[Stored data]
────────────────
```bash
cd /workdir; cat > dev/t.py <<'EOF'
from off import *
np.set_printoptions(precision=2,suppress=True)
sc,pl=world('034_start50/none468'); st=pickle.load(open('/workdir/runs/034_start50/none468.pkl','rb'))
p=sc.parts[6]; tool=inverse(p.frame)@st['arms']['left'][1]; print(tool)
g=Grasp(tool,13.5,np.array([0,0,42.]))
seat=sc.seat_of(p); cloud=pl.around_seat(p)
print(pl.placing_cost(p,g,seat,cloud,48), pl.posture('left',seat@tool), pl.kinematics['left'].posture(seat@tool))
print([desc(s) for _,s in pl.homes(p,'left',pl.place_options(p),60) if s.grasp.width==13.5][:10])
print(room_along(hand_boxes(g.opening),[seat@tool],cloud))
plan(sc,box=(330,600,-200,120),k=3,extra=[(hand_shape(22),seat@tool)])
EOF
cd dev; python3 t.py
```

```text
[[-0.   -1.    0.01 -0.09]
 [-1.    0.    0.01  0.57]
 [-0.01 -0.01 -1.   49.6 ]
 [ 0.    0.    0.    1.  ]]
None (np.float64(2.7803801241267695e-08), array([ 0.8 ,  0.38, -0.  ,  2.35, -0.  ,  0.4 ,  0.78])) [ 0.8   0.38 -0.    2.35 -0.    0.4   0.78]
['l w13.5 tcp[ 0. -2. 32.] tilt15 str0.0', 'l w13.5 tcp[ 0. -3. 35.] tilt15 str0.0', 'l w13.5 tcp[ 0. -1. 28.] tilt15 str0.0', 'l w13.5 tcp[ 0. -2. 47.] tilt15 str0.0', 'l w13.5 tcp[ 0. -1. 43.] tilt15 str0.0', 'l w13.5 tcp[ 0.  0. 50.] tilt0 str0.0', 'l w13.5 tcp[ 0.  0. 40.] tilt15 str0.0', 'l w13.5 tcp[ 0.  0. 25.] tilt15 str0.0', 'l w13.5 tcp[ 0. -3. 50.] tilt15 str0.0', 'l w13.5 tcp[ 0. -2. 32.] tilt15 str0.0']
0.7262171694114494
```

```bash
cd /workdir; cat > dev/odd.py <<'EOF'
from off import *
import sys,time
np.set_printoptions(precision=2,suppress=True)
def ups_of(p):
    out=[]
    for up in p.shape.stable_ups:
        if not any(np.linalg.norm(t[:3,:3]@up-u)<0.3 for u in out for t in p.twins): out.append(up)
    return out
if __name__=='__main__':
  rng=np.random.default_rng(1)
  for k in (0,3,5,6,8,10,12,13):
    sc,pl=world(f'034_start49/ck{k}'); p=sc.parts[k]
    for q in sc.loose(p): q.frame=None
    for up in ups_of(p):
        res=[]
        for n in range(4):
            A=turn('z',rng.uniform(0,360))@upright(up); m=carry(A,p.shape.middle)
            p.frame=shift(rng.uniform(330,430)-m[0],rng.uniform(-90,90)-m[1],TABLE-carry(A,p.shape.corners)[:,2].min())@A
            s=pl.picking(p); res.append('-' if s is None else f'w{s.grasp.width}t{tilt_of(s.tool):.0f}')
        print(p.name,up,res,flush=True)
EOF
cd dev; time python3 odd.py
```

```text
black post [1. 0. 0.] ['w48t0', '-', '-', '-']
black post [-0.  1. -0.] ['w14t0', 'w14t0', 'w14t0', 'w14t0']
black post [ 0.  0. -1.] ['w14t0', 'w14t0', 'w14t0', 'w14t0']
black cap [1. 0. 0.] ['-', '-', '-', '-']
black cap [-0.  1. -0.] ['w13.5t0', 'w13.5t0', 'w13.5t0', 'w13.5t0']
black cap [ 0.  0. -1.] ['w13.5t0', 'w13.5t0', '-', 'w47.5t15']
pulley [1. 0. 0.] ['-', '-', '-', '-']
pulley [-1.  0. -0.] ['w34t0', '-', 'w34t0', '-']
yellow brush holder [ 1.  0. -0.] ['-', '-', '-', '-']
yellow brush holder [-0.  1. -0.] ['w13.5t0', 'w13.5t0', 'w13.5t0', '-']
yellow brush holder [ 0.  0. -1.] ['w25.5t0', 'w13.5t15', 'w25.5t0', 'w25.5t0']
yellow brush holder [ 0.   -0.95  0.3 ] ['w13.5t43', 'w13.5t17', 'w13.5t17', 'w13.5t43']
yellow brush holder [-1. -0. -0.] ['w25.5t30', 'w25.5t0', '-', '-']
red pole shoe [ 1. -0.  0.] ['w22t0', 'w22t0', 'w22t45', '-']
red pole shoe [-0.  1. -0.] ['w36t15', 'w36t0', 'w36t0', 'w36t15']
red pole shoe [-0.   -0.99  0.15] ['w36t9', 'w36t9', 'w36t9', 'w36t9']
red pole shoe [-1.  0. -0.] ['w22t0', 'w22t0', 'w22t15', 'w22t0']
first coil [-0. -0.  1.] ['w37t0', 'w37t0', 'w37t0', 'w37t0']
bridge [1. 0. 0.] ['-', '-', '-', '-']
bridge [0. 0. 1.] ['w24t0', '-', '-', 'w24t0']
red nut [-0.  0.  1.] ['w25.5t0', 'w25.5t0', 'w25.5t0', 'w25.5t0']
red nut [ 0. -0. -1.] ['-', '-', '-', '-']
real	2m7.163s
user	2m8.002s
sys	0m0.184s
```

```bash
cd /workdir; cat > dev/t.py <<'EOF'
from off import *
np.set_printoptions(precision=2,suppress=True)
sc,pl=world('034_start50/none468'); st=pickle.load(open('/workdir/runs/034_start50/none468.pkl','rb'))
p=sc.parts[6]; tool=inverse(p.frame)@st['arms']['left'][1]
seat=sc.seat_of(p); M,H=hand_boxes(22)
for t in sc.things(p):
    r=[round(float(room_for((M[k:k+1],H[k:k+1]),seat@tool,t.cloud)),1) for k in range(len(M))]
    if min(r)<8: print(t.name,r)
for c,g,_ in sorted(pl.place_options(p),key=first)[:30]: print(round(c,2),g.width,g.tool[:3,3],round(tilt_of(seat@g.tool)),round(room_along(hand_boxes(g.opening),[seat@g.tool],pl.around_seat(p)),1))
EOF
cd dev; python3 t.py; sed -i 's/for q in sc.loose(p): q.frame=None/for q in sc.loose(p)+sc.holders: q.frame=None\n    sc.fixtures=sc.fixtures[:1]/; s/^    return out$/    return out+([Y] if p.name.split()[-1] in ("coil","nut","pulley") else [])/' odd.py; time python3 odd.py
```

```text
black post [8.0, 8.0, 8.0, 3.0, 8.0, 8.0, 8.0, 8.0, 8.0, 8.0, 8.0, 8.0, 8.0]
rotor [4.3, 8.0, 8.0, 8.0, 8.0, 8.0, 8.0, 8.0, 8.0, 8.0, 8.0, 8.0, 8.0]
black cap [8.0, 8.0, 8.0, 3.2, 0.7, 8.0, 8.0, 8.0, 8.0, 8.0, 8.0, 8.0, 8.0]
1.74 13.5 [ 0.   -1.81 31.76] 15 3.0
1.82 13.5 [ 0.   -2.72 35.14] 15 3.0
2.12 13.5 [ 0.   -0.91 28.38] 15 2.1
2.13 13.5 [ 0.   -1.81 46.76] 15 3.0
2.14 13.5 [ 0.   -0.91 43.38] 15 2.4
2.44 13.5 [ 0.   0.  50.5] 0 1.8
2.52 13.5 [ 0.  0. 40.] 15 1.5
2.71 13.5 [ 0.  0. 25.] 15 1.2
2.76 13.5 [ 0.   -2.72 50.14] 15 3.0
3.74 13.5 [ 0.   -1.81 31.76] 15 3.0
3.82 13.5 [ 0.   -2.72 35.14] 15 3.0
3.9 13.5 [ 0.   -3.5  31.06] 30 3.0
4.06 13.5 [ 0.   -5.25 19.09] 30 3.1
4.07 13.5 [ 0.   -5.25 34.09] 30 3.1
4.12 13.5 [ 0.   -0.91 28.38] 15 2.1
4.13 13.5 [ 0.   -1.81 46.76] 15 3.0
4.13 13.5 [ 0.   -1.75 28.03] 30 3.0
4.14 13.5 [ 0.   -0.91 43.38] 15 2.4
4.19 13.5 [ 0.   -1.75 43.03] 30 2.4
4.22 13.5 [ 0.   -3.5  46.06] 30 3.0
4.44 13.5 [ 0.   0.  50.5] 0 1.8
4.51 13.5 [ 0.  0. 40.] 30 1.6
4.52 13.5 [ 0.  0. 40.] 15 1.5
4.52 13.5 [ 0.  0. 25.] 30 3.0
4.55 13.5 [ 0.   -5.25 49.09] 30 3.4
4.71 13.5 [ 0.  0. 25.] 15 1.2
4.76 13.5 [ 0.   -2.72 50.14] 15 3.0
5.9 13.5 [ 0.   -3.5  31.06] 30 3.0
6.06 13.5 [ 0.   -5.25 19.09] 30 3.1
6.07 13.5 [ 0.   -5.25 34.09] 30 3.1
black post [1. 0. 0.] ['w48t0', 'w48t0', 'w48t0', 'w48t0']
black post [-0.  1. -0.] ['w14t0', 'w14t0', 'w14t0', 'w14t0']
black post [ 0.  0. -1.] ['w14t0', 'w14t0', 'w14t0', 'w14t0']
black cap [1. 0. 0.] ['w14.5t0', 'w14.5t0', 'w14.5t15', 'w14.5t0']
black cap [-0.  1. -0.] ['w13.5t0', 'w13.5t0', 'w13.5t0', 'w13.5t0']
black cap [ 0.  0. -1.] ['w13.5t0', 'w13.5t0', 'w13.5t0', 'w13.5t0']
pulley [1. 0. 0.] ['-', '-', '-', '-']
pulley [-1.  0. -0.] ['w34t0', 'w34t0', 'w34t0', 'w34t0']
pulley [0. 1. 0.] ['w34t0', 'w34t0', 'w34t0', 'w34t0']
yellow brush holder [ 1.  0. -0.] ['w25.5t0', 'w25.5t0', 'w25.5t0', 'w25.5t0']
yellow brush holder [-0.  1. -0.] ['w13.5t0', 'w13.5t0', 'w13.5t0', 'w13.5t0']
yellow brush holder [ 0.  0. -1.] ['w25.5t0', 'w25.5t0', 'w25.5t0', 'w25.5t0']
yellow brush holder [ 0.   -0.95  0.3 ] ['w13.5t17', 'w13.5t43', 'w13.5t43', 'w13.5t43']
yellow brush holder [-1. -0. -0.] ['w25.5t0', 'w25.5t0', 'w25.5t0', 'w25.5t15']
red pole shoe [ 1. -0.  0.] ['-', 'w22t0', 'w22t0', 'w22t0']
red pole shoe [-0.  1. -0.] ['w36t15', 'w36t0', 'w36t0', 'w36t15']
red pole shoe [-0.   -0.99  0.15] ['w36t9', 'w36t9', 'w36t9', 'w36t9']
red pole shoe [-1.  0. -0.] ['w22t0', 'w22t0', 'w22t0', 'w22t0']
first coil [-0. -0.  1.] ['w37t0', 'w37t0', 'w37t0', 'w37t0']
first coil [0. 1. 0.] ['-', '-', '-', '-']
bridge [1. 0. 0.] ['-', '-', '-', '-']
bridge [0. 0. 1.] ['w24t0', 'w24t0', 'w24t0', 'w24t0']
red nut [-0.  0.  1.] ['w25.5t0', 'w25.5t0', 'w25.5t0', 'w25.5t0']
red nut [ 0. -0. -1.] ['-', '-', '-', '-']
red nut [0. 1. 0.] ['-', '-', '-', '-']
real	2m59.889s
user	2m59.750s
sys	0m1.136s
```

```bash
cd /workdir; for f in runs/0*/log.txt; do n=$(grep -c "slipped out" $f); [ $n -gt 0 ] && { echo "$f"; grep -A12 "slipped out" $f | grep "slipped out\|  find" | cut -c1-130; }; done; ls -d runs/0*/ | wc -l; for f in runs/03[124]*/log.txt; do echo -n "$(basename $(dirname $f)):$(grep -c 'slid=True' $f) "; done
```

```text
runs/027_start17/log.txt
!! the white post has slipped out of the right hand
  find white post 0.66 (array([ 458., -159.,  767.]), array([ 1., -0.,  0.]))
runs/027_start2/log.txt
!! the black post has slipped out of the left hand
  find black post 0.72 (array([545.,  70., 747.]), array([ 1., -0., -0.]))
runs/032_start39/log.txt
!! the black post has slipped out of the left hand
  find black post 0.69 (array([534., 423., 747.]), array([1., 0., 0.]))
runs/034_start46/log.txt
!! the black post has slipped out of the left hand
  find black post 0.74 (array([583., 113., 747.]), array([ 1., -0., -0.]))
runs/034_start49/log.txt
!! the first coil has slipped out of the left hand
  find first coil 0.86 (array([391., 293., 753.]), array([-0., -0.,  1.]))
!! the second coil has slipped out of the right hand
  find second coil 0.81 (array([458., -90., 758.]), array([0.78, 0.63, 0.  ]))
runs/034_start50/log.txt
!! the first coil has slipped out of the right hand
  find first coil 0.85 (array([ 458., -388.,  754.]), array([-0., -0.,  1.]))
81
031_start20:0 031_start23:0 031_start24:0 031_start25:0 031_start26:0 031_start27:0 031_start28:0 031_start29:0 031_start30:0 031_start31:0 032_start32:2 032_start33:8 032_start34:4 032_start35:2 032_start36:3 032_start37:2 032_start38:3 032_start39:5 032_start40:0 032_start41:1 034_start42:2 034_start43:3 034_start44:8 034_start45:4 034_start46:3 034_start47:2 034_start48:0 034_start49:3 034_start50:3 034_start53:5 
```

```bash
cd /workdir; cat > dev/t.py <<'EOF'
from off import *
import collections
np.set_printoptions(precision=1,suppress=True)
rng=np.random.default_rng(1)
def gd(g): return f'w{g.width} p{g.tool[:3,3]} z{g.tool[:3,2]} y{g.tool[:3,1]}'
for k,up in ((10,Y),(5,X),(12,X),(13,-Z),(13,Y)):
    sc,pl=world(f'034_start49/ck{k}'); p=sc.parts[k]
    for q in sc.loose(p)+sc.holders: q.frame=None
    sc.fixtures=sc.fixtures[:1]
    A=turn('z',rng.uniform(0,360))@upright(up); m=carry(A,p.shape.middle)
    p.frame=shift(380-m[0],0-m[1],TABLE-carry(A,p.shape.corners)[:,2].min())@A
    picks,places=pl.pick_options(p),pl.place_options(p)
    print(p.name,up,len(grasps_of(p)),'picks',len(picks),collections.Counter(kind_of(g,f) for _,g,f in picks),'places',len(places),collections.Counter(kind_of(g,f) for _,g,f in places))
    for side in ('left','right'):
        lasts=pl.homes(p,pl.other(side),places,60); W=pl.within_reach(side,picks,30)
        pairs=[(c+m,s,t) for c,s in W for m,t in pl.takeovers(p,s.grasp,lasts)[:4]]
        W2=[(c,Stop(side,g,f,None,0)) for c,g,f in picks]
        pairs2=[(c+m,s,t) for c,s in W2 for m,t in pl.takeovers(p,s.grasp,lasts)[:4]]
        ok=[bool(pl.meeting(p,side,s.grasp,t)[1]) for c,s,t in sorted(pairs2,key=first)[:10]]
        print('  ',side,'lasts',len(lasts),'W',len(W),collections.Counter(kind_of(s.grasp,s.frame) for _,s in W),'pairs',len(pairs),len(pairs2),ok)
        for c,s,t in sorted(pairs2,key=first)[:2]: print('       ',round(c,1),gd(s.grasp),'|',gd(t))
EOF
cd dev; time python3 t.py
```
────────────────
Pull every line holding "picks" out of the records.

    picks,places=pl.pick_options(p),pl.place_options(p)
    print(p.name,up,len(grasps_of(p)),'picks',len(picks),collections.Counter(kind_of(g,f) for _,g,f in picks),'places',len(places),collections.Counter(kind_of(g,f) for _,g,f in places))
        lasts=pl.homes(p,pl.other(side),places,60); W=pl.within_reach(side,picks,30)
        W2=[(c,Stop(side,g,f,None,0)) for c,g,f in picks]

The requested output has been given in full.